Mopping up the spillage


Roughly 3,500 tonnes of ammonium nitrate go missing each year in India, and the level of supply is reaching record highs in Afghanistan. Are these facts connected?

Ammonium Nitrate (AN) and its explosive alter-ego ammonium nitrate/Fuel Oil (ANFO) have long been an explosive of choice for terrorist groups around the world.

The popularity of ammonium nitrate as a bomb-making ingredient is no surprise given its ubiquitous usage in the mining, blasting and fertiliser industries. These often poorly guarded sites, along with the transport routes that supply them, allow for relatively easy access to this explosive precursor. The IRA and 'Lone Wolf’ terrorists such as Timothy Mcveigh (Oklahoma City Bomber) used just such opportunistic tactics to devastating effects.

Earlier this month India suffered several, low-intensity ANFO bomb blasts in the city of Pune. The effects of the four bombs were minimal but they do perhaps point to a wider problem in India today. India imports 350,000 tonnes of AN a year, almost exclusively in bulk into Vishakhapatnam Port. According to the Times of India, under current laws it accepted that up to 1% will be lost through 'spillage’ and importers are not questioned about any loss up to this amount, as it is deemed unavoidable. But a 1% loss still amounts to 3,500 tonnes of AN that go missing at the Indian port every year and are totally untraceable.

An Indian intelligence official stated that \"This is the loophole that is prone to exploitation where unscrupulous elements may sell the chemical to unverified sources during transportation out of ports. …To make a bomb, you need no more than a kg of ammonium nitrate\".
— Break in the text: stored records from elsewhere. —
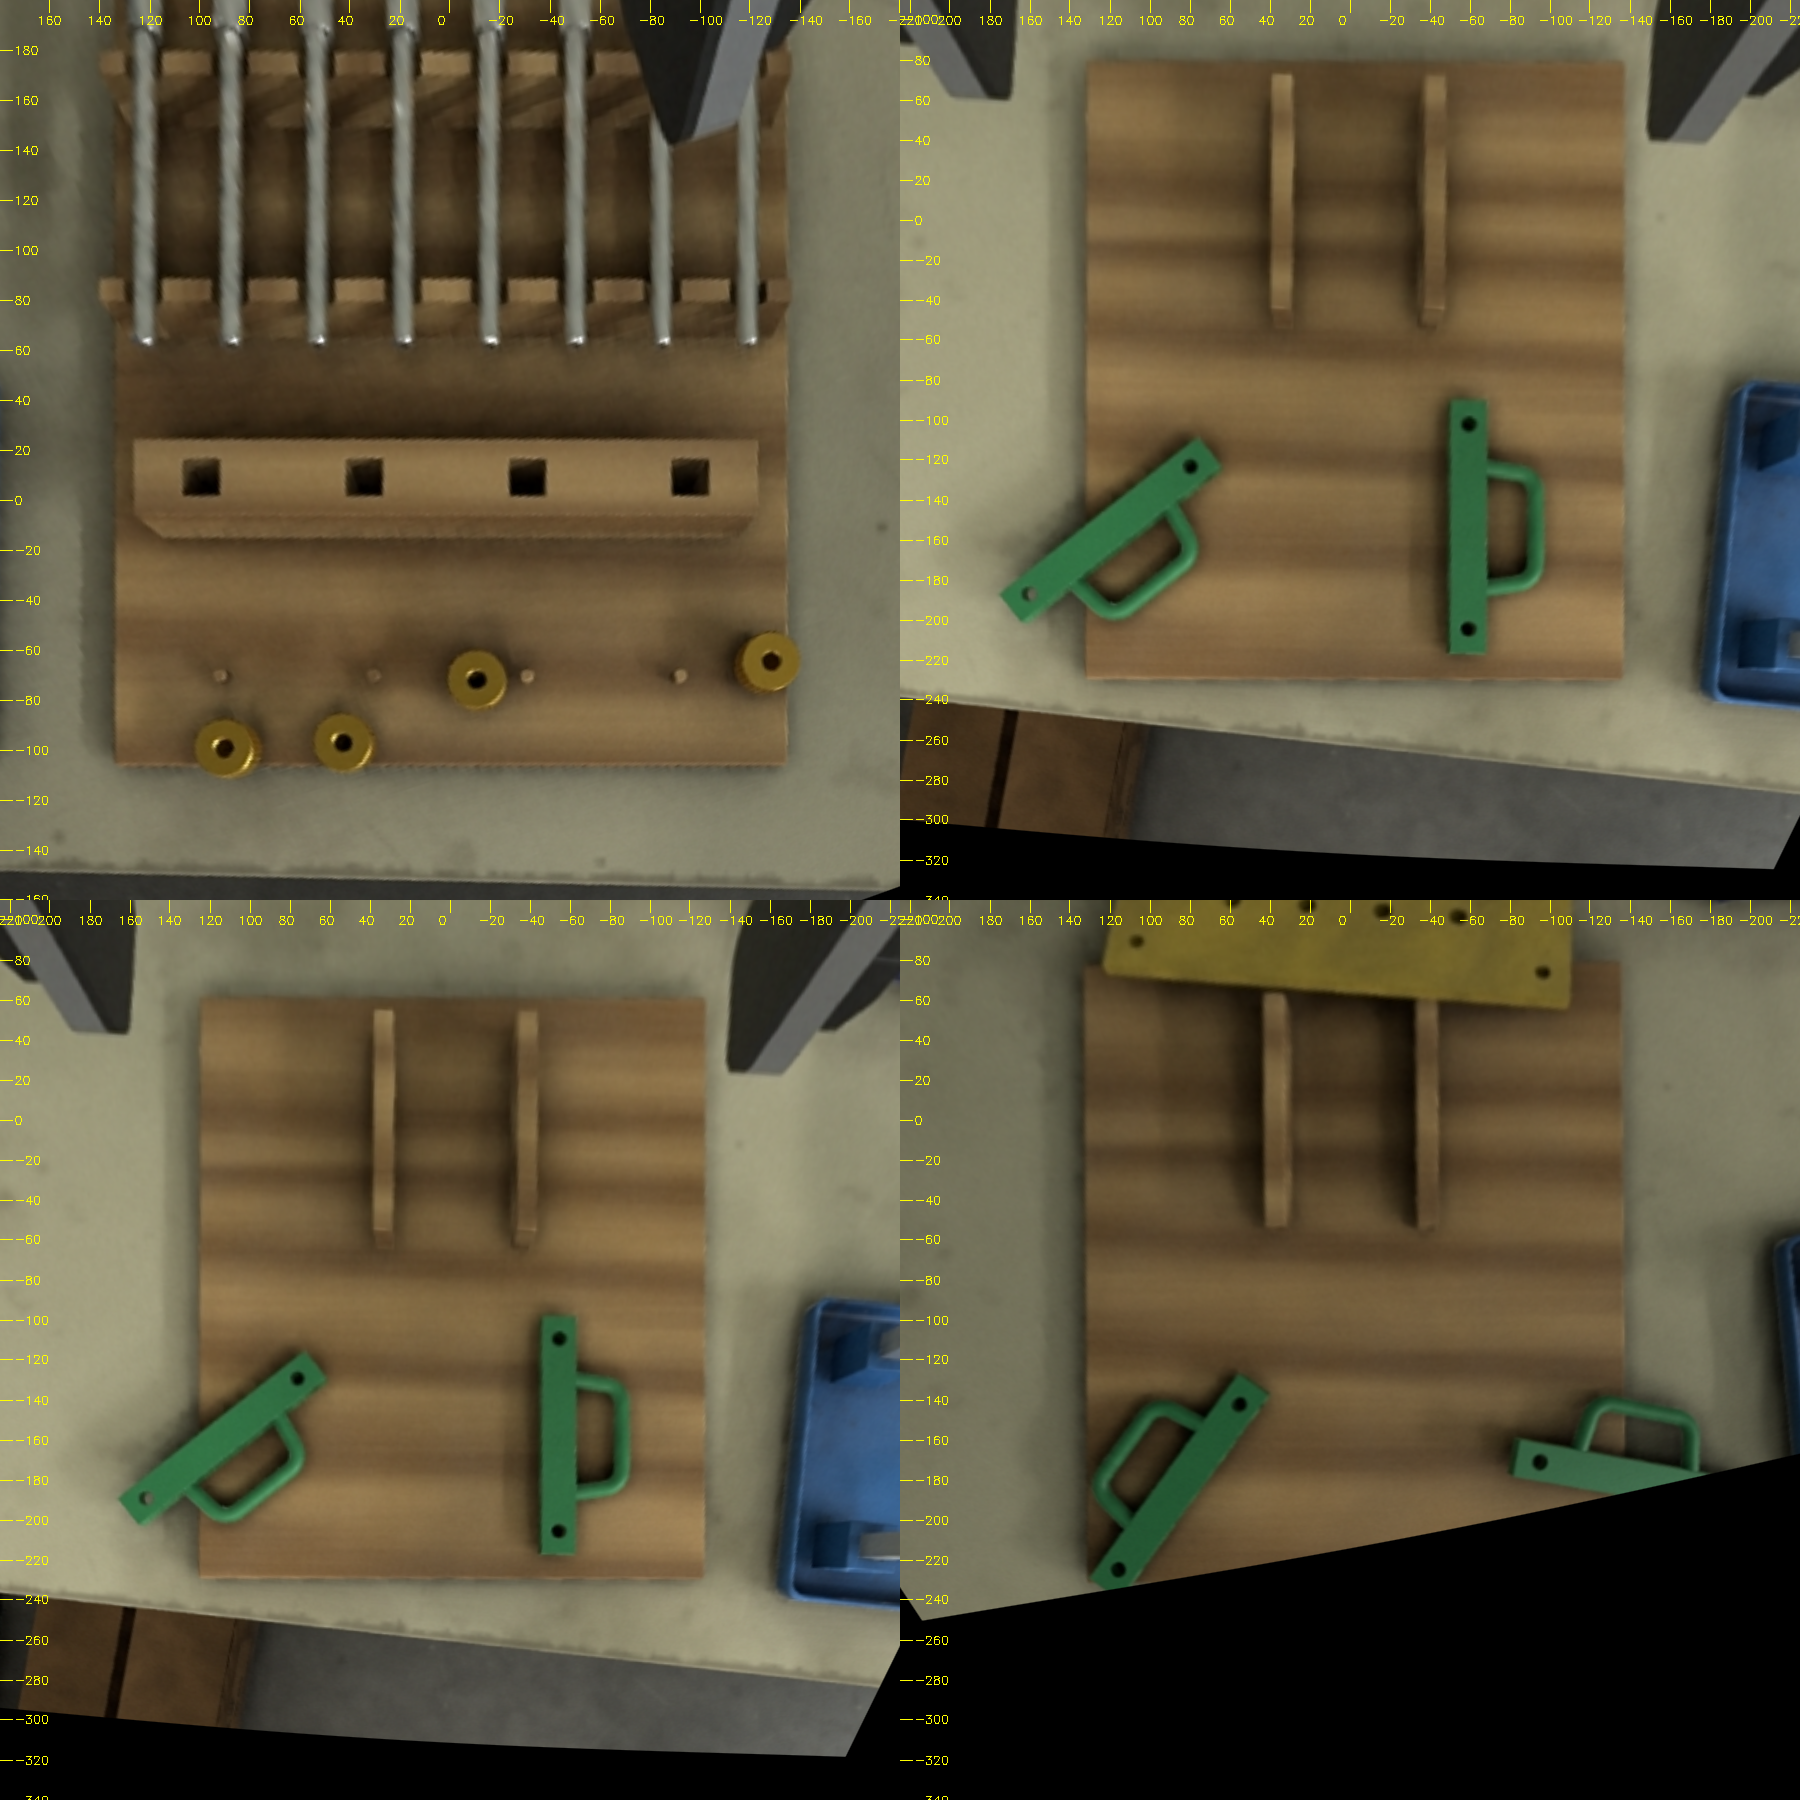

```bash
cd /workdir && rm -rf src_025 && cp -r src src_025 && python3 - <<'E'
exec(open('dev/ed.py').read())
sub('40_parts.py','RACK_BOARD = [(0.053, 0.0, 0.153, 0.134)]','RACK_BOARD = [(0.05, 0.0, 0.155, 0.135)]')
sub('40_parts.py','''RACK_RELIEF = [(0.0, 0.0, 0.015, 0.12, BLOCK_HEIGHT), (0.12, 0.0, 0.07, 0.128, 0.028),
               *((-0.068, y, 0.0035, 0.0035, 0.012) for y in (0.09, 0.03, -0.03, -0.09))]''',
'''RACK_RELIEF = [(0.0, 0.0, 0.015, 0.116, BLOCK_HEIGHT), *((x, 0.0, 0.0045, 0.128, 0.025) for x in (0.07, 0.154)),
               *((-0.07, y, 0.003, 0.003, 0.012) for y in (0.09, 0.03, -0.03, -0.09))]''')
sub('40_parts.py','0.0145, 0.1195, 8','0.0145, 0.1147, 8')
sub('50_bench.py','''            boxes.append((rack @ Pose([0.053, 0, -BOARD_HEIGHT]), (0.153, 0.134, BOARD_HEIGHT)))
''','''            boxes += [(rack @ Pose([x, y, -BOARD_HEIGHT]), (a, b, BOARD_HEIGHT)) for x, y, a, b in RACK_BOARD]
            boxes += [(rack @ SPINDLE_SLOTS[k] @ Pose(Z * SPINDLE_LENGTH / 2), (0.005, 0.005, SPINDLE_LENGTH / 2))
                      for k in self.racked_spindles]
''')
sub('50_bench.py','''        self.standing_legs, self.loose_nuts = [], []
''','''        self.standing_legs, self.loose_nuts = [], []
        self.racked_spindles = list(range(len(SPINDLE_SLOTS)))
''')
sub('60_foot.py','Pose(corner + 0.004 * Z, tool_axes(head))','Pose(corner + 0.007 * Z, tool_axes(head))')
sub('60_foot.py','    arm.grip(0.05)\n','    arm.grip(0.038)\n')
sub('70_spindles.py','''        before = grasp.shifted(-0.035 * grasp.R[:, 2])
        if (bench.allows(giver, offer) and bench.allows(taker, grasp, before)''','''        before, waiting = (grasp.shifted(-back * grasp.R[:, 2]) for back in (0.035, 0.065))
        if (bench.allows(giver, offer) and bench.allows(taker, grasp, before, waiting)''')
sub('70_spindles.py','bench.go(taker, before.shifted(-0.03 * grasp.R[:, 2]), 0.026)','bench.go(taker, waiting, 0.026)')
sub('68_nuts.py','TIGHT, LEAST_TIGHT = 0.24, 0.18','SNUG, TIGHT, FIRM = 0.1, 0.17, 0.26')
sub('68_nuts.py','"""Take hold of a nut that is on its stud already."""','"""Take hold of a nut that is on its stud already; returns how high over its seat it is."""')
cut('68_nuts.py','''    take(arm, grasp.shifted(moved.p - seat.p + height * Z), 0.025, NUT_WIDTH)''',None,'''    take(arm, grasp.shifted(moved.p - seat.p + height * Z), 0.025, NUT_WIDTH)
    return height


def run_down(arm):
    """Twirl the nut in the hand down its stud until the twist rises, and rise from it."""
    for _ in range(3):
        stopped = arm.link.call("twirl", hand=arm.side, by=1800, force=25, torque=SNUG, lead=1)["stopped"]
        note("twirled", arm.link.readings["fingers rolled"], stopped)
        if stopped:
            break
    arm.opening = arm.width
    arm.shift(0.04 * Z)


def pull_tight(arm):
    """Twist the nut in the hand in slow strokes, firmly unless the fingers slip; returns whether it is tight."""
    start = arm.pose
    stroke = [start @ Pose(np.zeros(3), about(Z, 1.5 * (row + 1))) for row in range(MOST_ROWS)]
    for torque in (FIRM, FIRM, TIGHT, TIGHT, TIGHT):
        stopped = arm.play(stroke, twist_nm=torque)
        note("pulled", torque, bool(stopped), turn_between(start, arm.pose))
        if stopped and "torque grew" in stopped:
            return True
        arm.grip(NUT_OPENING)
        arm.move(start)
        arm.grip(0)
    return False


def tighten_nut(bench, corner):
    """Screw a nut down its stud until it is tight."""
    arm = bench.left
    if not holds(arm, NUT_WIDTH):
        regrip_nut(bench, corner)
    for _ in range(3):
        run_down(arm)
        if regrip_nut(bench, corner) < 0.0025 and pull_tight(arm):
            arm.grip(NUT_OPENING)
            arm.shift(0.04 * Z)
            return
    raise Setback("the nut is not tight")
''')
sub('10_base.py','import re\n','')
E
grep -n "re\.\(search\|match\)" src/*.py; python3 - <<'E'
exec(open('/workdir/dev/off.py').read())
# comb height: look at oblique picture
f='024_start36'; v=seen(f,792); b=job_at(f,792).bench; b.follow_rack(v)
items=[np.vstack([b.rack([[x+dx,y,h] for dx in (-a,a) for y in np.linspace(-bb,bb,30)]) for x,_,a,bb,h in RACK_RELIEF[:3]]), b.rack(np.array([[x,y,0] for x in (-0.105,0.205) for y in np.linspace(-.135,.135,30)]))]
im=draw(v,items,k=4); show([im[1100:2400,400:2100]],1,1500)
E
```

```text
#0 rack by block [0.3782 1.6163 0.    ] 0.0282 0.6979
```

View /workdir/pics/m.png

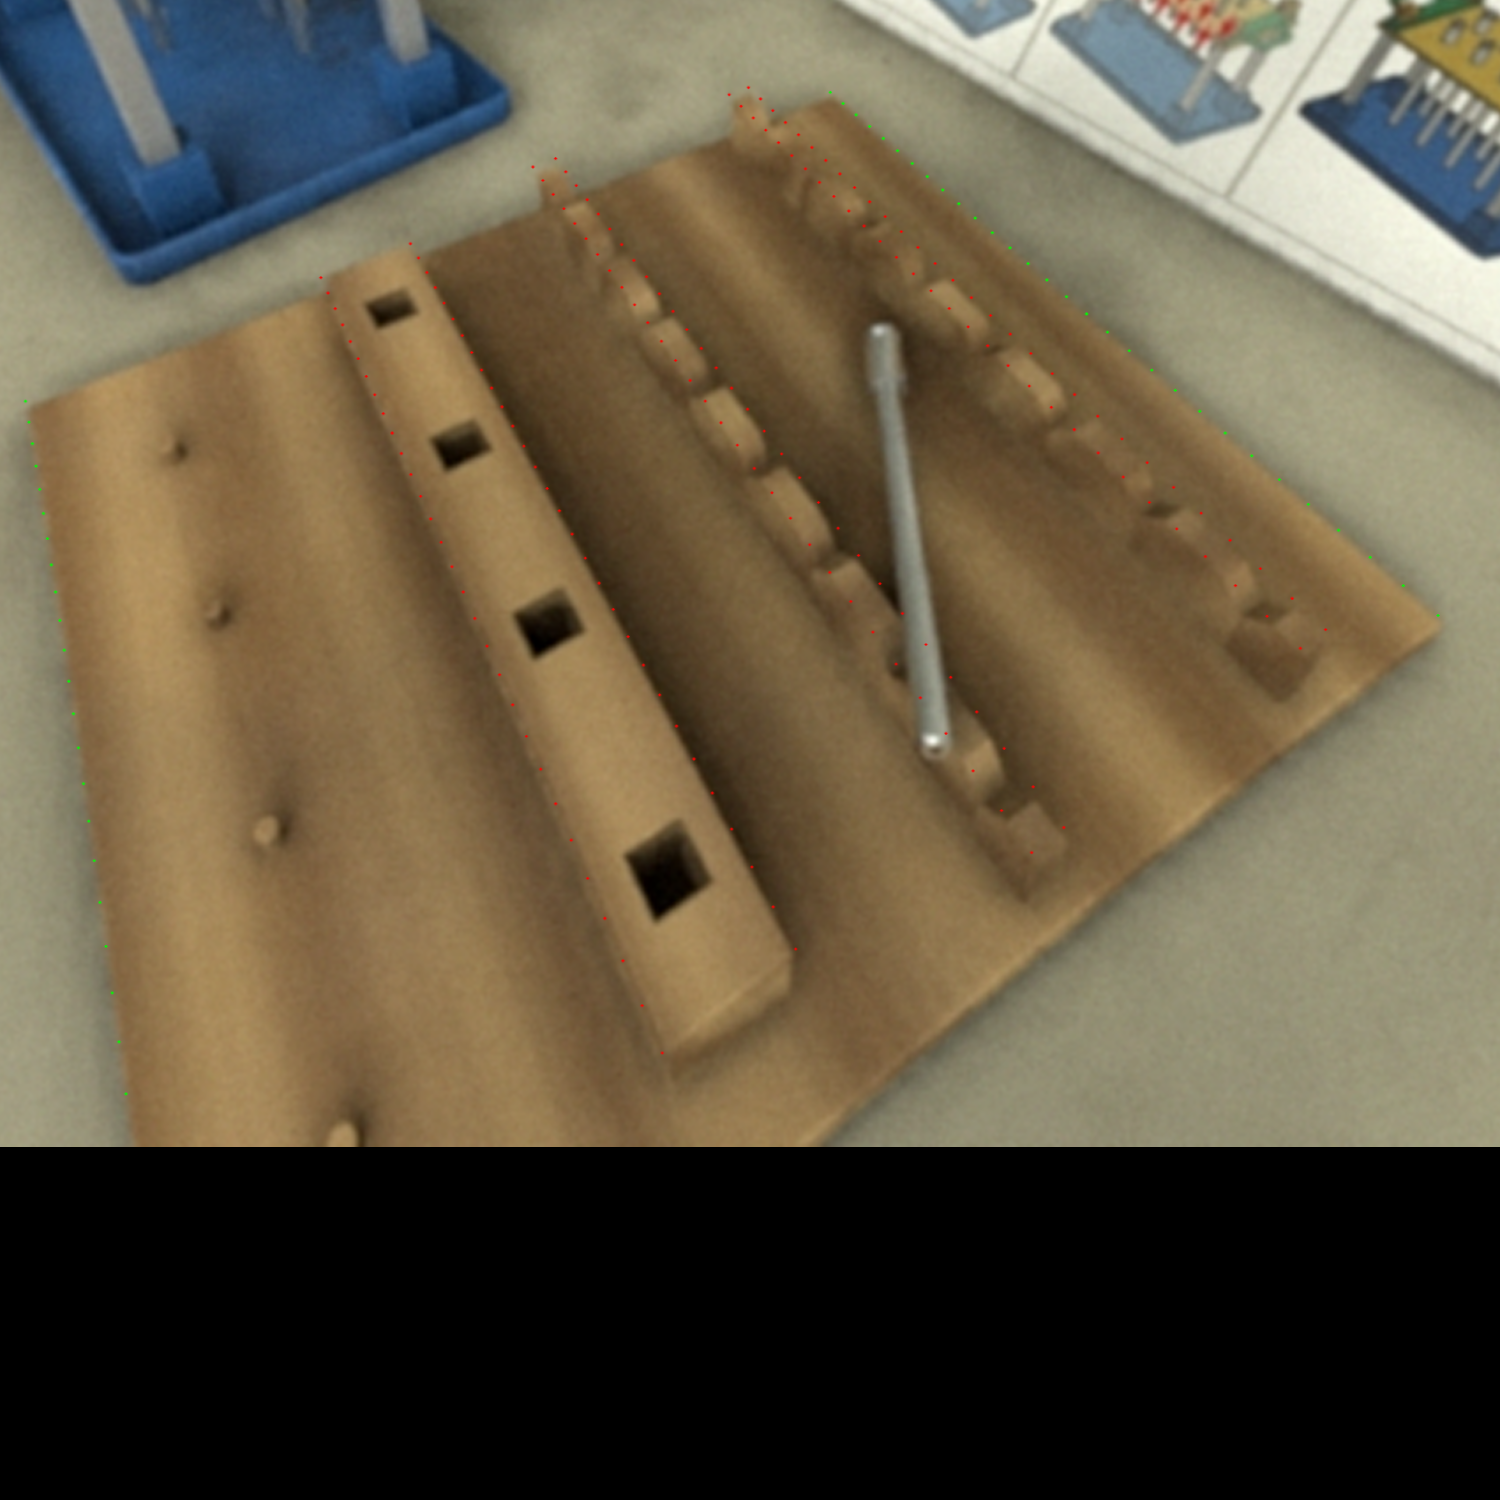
This spillage has become even more concerning given that Jihadis are increasingly turning to ANFO as a cheap, accessible, easy to make explosive. Jihadi websites also appearing increasingly recommend the use of AN in their bomb making manuals.

The Indian government has taken steps to control the use of AN by including the compound in the 1884 explosives act (45% or more AN content now regarded as an explosive), and is developing an explosives tracking system to monitor AN spillage in the supply chain. This may be too little too late however, as enough Ammonium Nitrate to make thousands of IED’s is potentially finding its way into the hands of terrorist groups already.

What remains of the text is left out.